Con una bonhomía conmovedora, aunque con sustento científico nulo, el repentino especialista Scioli busca aportar una solución sospechosamente idéntica a la que proponen los vecinos afectados: crear un “santuario” (o campo de concentración, según se mire) al que trasladar a los invasores carpinchos para que convivan entre sí mismos y no con personas que padecen el ataque artero a sus jardines. Scioli empatiza también con los (pocos) humanos “familiarizados con esta especie”, según sus propias palabras: “Estamos pensando en que puedan hacerle un seguimiento, vean que se los va a trasladar a un lugar mejor, y que puedan visitarlos. Este procedimiento se hará en acuerdo con las familias”, sostuvo emocionado. Faltaría chequear la opinión de los carpinchos.

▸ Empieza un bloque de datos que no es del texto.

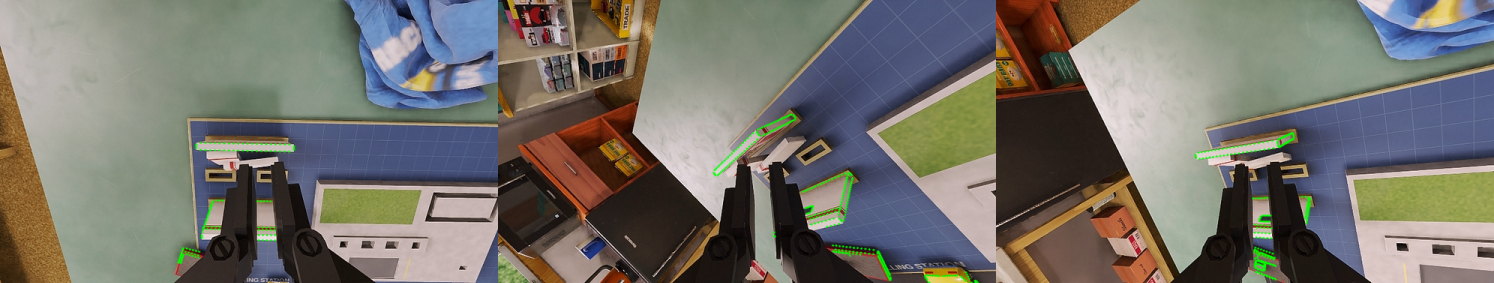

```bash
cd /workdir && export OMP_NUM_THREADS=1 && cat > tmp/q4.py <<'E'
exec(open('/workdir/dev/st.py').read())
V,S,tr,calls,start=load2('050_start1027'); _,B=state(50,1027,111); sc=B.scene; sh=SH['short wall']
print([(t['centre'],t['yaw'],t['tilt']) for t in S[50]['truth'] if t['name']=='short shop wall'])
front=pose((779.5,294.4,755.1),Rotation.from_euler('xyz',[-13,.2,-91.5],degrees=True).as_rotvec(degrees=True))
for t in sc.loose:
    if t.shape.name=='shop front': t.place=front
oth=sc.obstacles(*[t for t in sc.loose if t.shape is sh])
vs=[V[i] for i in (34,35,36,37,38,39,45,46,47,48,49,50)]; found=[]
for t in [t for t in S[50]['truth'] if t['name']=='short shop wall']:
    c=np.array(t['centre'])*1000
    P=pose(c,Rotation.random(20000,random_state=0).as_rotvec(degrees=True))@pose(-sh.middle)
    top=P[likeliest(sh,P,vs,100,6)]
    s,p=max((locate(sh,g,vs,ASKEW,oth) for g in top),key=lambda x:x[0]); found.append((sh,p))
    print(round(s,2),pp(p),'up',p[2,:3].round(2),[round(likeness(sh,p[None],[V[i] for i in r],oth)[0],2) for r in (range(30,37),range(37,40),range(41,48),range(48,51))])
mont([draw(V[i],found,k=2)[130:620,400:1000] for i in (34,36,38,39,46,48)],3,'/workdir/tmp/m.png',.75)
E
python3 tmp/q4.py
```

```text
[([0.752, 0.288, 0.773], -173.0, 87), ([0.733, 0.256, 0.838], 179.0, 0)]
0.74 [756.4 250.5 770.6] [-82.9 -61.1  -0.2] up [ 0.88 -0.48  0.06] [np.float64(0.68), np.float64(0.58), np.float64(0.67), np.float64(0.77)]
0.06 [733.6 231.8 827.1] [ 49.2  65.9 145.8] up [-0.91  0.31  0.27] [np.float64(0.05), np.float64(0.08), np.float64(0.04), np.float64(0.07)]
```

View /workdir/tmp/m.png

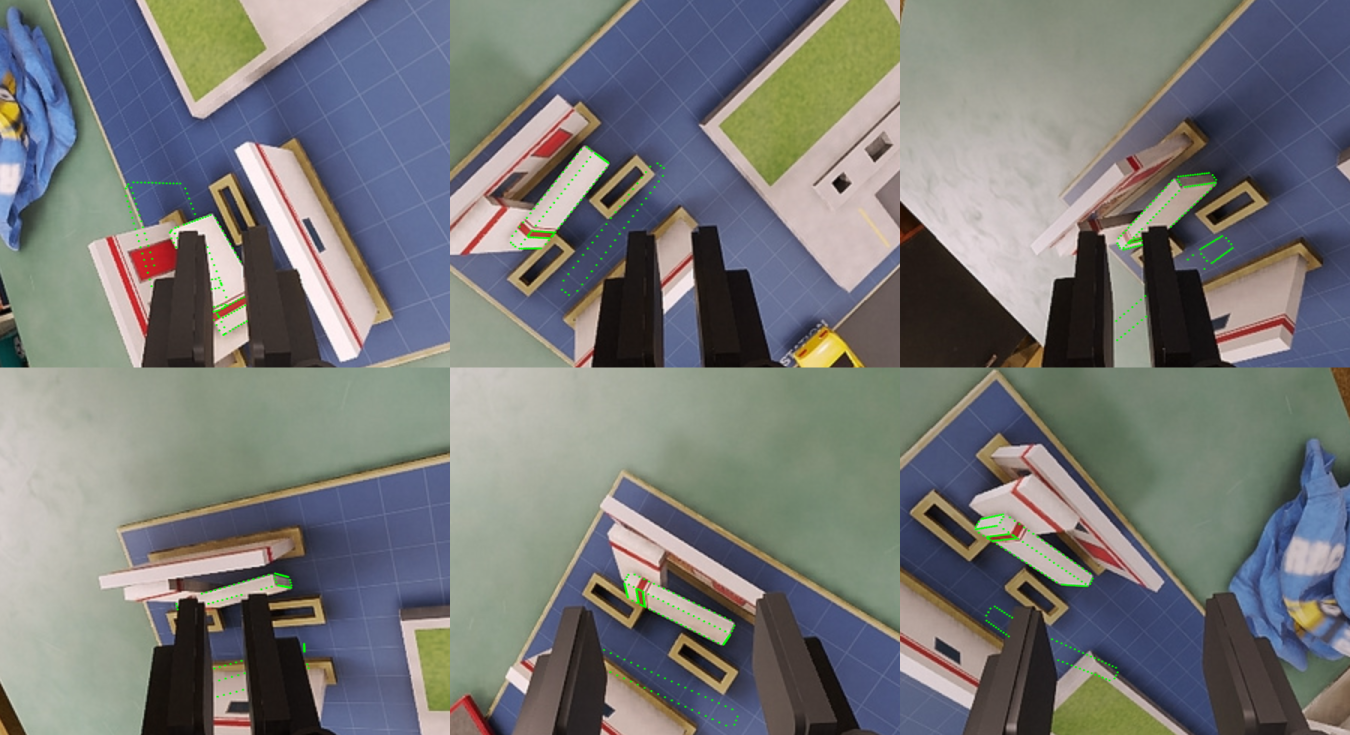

La “solución final”, por lo tanto, sería confinar a los carpinchos allí donde tengan agua, pasto y, básicamente, no pongan en riesgo la propiedad privada. Pregunta: ¿qué harán con aquel carpincho desobediente que se atreva a desafiar los límites impuestos?

Aclaración indispensable: no se conoce un solo estudio científico (ni antecedente alguno en el mundo) que avale semejante idea. Y, dicho sea de paso: ¿allí se llevaría solo a los carpinchos que molestan en Nordelta o a todo otro que se encuentre por allí? No, claro, los numerosos carpinchos de los Esteros del Iberá son adorables porque están en la naturaleza prístina y son objeto de admiración para quienes viajan hacia allí a disfrutar de los paisajes agrestes. Los animales silvestres solo se admiten si están insertos en la naturaleza indómita, caso contrario son invasores.

Es cierto que hay un problema. Un problema que arranca con la decisión inconsulta, arrebatadora, mezquina y especulativa de arrasar con el bien común llamado humedal y convertirlo en un coto privado, sin estudio previo del impacto que impone sobre la fauna y la flora locales. Y, de paso, anula los beneficios (regulación de inundaciones, biodiversidad, sitio de emplazamiento de especies nativas) que esos humedales brindaban generosamente. Un problema que se agrava con la tozudez de una especie de permanecer en un hábitat original.

¿Hay solución?
Por supuesto que sí, aunque pueda no ser absoluta ni satisfactoria para quienes se sienten hostigados por los roedores herbívoros. Pero la solución exige una condición: la convivencia. Caso contrario, resuena como una paradoja cruel que aquellos que se van a vivir a un country para disfrutar “la naturaleza” consideren intolerable la aparición de uno de sus integrantes más puros. Esa solución la brinda la ciencia a través de la elaboración de un plan de manejo en el que se diseñen mecanismos (cartelería, cercos vivos, senderos de bajada a los lagos, control de la natalidad, alimentación direccionada, corredores biológicos y cientos de otros dispositivos) para que los animales y las personas puedan estar en el mismo espacio sin pretender eliminarse mutuamente.

Carpincho cero está lejos de ser esa solución.